Showing posts with label Neolithic Iran. Show all posts
Showing posts with label Neolithic Iran. Show all posts

Friday, 24 December 2021

Flamingos from Susa

This beautiful vase is not a Modern Art Masterpiece...It is almost 6000 years old, and is currently kept in Louvre, Paris in the "Département des Antiquités orientales"...

It was made between 4000BC and 3000BC by the people who lived in Susa, South Western Iran...


I don't know if you can see what is actually depicted on this vase, cause of amazingly stylised drawing style...So Here is the same vase with annotations...



The goat depicted in the centre of the vase is our old friend, Ibex goat, The Goat of Rain...


The most depicted animal (calendar marker) in Iran...I talked about it in my post "Iranian goat of rain"...

Why was Ibex goat so important to ancient Iranians? Cause the beginning of the mating season of Ibex goats in this part of the world, Oct/Nov, coincides with the arrival of life giving rains, and with the beginning of the cool, wet half of the year...


Susa climate

Goats were so symbolically powerful, that kings, when they wanted to look really important, depicted themselves carrying baby goats...

I talked about this in my post "Goat carrier"...Follow the links in the article to read more about the the Goat of Rain...

So, Goat of Rain, animal calendar marker for Oct/Nov...

What about flamingos?
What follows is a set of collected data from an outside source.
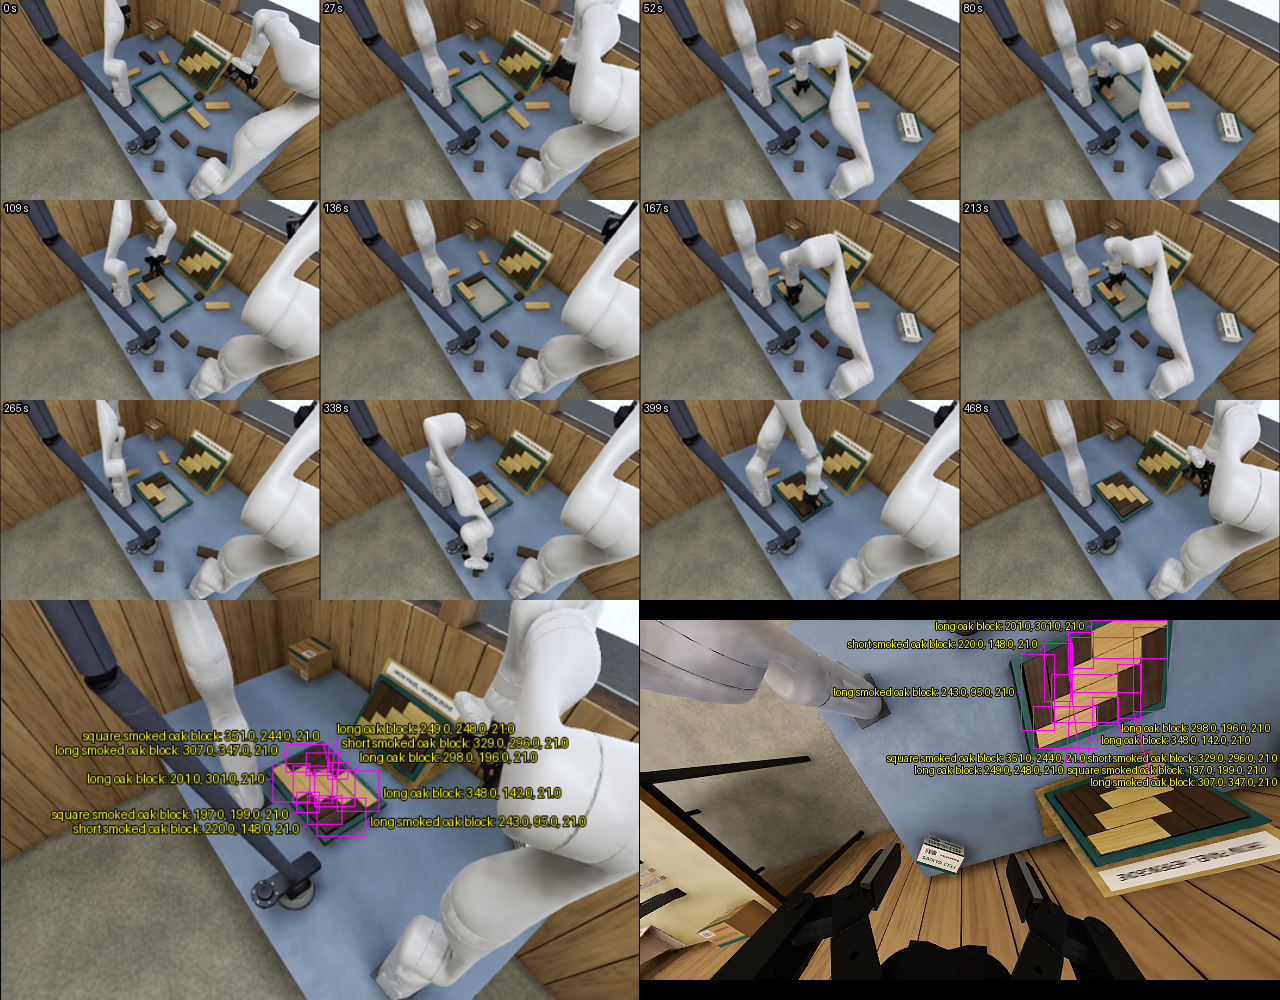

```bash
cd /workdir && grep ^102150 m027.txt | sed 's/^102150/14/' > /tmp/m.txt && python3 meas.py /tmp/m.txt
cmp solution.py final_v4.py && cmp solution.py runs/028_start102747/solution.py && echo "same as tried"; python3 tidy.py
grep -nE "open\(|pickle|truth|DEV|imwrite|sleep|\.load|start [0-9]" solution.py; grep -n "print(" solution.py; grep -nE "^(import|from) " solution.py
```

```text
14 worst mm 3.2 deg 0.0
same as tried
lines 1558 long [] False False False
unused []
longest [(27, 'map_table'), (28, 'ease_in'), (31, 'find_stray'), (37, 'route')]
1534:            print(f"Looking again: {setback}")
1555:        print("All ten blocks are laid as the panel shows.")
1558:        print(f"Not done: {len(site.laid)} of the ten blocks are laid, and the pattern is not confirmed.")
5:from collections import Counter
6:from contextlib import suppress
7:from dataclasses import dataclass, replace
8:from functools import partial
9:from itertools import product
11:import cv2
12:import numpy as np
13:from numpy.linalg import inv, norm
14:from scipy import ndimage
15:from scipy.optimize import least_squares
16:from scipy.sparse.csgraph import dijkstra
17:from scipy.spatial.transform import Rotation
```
This is Greater Flamingo

And in Oct/Nov, at the same time when The Goat of Rain starts mating, huge flocks of Greater Flamingos arrive from their northern breeding grounds in Central Asia, to their wintering grounds in the warm Southern Mesopotamian marshes...

Unfortunately, not for much longer...Thousands are caught every year by poachers in both Iraq and Iran and are sold either "alive, to people who want to decorate their gardens with living Flamingos" or "dead, to people who like eating roast Flamingos"...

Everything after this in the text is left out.